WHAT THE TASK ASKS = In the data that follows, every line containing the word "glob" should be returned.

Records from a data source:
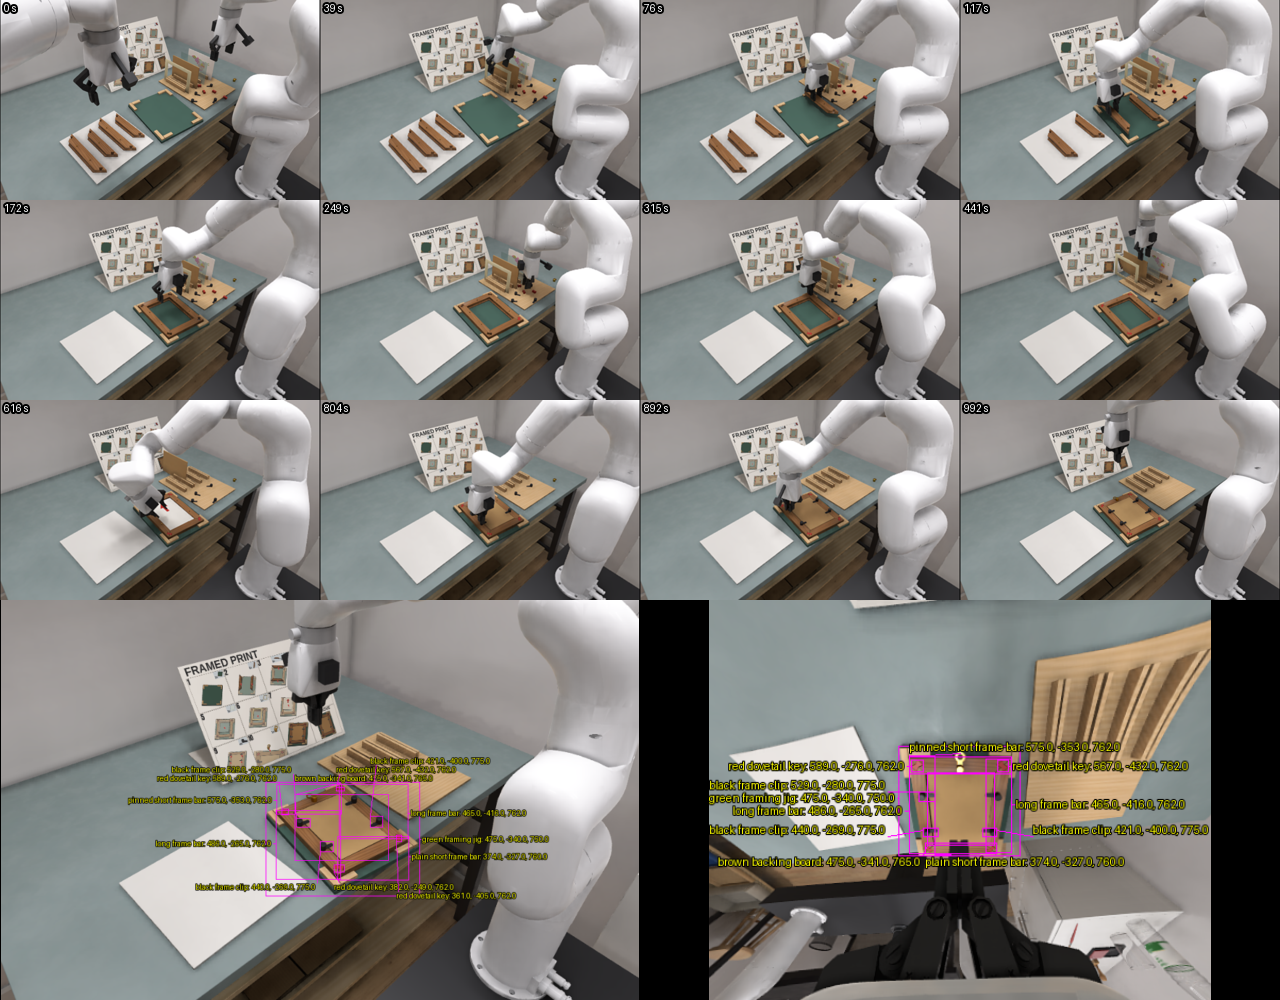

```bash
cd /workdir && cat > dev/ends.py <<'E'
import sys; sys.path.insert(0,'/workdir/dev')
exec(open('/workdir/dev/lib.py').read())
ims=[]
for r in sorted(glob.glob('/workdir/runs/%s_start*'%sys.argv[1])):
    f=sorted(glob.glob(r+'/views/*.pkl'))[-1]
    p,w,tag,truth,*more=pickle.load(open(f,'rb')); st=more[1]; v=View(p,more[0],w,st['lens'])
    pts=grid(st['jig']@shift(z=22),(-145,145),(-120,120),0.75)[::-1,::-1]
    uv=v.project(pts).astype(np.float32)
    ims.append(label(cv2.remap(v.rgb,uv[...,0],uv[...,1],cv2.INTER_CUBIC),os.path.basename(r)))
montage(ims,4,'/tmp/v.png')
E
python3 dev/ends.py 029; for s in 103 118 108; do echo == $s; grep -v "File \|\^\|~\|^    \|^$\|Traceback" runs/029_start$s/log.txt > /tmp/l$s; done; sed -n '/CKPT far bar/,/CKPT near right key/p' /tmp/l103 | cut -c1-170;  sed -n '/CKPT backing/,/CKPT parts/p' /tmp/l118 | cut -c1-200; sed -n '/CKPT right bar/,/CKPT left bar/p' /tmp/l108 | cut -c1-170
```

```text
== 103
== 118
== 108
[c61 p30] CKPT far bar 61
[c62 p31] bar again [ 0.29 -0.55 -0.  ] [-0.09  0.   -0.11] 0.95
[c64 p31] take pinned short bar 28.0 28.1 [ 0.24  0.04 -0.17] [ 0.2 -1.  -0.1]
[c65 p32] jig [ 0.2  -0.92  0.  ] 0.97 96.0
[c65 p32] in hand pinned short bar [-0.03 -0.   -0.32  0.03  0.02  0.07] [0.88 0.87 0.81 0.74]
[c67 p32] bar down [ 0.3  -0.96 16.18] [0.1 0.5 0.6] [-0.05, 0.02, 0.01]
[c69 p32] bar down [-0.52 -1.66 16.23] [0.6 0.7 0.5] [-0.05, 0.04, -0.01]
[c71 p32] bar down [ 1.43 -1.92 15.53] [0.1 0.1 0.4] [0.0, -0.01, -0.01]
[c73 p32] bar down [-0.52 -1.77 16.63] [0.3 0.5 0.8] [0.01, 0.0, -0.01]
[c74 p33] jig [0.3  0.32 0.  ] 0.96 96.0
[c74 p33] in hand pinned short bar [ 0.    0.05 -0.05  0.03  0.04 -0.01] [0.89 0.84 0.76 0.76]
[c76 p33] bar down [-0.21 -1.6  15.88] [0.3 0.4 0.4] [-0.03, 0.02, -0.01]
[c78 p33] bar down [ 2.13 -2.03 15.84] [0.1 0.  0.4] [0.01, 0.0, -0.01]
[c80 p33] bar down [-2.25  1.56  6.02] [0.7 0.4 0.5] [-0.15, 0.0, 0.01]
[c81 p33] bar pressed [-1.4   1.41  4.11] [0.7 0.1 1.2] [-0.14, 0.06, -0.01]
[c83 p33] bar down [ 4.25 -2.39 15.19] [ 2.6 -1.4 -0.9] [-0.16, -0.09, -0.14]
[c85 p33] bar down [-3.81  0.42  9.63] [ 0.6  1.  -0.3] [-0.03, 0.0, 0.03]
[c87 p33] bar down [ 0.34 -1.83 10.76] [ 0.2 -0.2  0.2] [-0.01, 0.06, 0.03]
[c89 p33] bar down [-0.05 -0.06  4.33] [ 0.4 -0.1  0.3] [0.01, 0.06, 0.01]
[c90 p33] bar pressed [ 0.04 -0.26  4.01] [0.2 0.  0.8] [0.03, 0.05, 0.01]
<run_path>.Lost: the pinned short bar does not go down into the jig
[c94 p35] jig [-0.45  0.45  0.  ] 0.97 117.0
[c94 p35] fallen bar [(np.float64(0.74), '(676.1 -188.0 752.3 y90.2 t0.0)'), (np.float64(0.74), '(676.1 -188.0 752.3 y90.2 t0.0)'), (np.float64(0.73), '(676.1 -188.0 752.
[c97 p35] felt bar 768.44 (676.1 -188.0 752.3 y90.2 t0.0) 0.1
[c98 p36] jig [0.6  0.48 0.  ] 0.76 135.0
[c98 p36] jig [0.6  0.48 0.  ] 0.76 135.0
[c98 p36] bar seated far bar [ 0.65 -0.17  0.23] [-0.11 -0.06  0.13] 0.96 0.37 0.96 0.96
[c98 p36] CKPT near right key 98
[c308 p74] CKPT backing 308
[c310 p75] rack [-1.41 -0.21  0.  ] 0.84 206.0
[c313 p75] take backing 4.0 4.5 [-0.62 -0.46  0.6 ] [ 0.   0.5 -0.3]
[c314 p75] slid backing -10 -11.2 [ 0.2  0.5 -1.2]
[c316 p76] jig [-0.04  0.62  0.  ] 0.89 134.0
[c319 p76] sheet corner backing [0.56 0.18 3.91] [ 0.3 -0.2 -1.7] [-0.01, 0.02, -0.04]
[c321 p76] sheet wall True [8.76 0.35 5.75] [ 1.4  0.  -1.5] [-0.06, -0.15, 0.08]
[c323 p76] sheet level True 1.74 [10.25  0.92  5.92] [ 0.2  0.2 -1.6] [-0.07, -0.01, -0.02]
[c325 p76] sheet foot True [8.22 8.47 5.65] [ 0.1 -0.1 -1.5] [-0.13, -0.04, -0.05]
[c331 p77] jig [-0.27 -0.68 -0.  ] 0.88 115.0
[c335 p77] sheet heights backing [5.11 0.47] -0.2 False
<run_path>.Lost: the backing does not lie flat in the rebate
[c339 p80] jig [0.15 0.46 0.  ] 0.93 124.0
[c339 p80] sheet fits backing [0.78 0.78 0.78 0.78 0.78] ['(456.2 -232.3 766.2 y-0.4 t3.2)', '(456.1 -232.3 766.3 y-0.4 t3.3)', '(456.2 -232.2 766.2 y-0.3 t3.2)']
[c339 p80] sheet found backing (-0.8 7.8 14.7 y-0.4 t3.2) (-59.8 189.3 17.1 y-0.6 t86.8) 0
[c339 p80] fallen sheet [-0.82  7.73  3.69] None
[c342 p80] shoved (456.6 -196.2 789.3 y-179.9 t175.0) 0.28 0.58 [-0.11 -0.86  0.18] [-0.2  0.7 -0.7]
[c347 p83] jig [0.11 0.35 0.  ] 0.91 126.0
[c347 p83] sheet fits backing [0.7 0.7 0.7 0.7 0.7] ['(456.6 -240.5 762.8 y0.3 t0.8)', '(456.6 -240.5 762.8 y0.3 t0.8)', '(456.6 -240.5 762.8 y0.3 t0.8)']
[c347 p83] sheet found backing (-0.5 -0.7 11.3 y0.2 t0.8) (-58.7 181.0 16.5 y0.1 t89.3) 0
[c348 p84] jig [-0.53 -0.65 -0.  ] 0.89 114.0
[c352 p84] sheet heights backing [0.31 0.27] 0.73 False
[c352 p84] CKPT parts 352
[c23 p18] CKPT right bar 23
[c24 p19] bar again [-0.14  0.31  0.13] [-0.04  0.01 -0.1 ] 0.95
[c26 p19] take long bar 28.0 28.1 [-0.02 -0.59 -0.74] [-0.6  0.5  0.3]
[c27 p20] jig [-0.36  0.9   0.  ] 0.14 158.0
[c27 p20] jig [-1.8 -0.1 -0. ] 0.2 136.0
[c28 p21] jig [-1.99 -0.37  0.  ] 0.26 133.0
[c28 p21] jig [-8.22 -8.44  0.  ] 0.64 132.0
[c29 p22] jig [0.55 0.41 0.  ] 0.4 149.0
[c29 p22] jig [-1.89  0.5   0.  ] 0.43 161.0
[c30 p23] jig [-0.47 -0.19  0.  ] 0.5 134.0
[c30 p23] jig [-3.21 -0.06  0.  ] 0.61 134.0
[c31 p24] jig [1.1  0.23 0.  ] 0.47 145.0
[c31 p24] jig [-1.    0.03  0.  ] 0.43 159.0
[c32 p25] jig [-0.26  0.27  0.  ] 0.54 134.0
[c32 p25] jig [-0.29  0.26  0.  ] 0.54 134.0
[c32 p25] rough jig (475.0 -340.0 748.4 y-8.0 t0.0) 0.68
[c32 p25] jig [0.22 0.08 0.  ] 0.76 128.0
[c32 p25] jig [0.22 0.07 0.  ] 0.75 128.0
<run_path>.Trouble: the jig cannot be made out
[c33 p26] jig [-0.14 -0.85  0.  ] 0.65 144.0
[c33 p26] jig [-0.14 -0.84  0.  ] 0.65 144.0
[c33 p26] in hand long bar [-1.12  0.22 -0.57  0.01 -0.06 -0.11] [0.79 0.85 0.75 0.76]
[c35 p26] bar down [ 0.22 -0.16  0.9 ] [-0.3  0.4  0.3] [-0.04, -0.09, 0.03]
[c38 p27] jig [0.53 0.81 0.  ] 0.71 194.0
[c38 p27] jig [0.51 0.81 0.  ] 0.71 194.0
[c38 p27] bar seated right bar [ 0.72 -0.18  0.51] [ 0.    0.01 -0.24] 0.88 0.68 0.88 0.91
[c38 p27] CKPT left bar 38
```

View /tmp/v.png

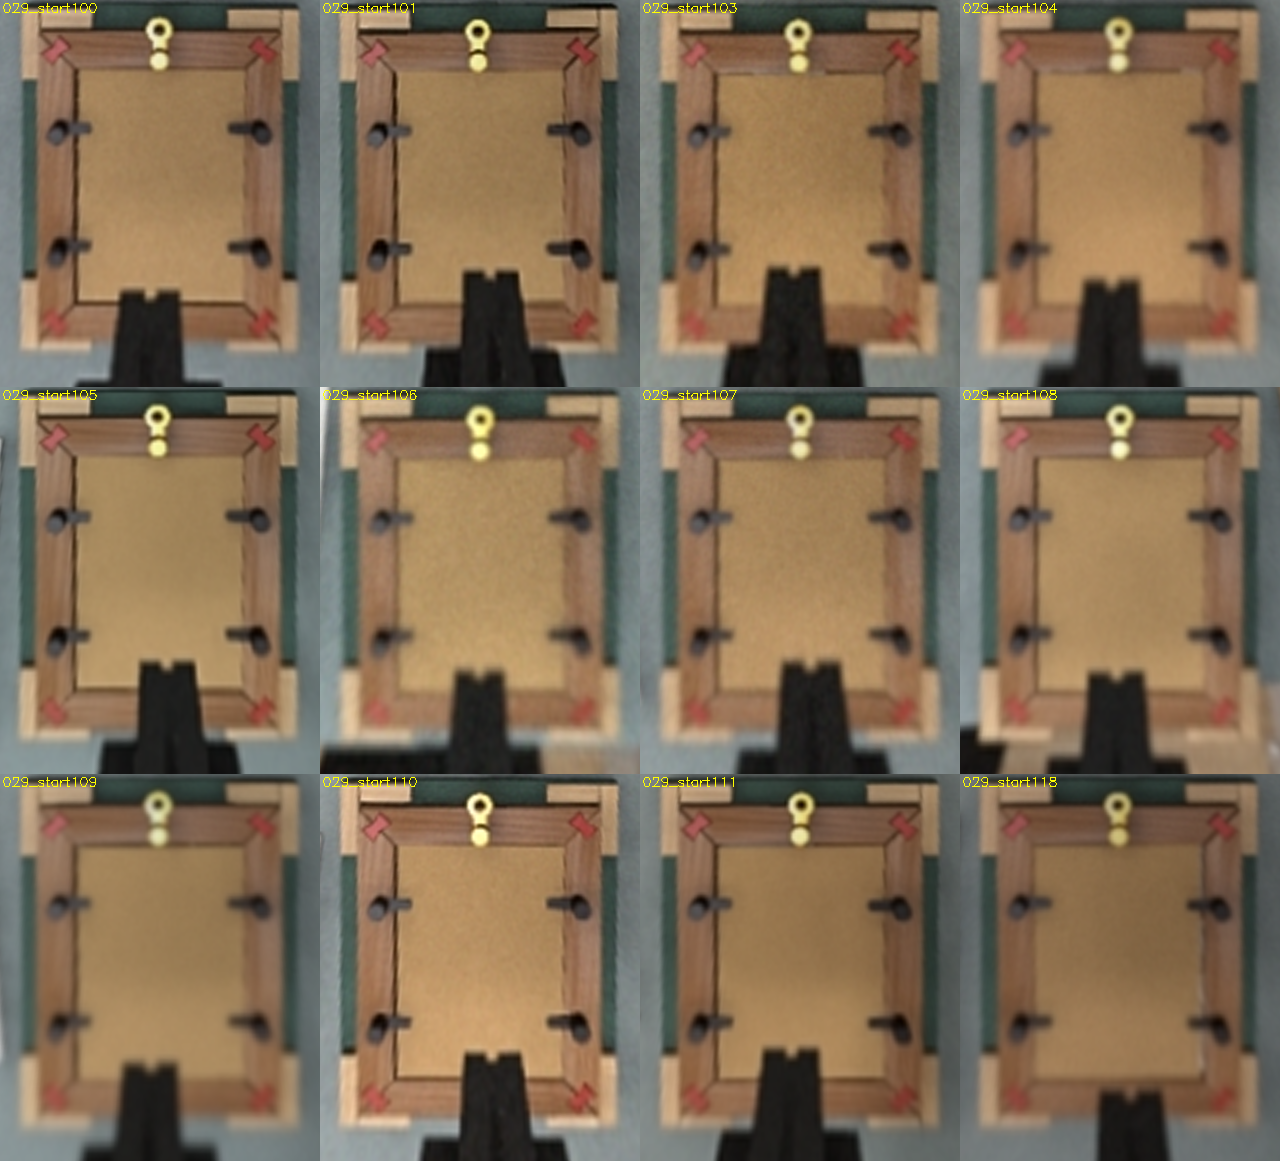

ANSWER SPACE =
for r in sorted(glob.glob('/workdir/runs/%s_start*'%sys.argv[1])):
    f=sorted(glob.glob(r+'/views/*.pkl'))[-1]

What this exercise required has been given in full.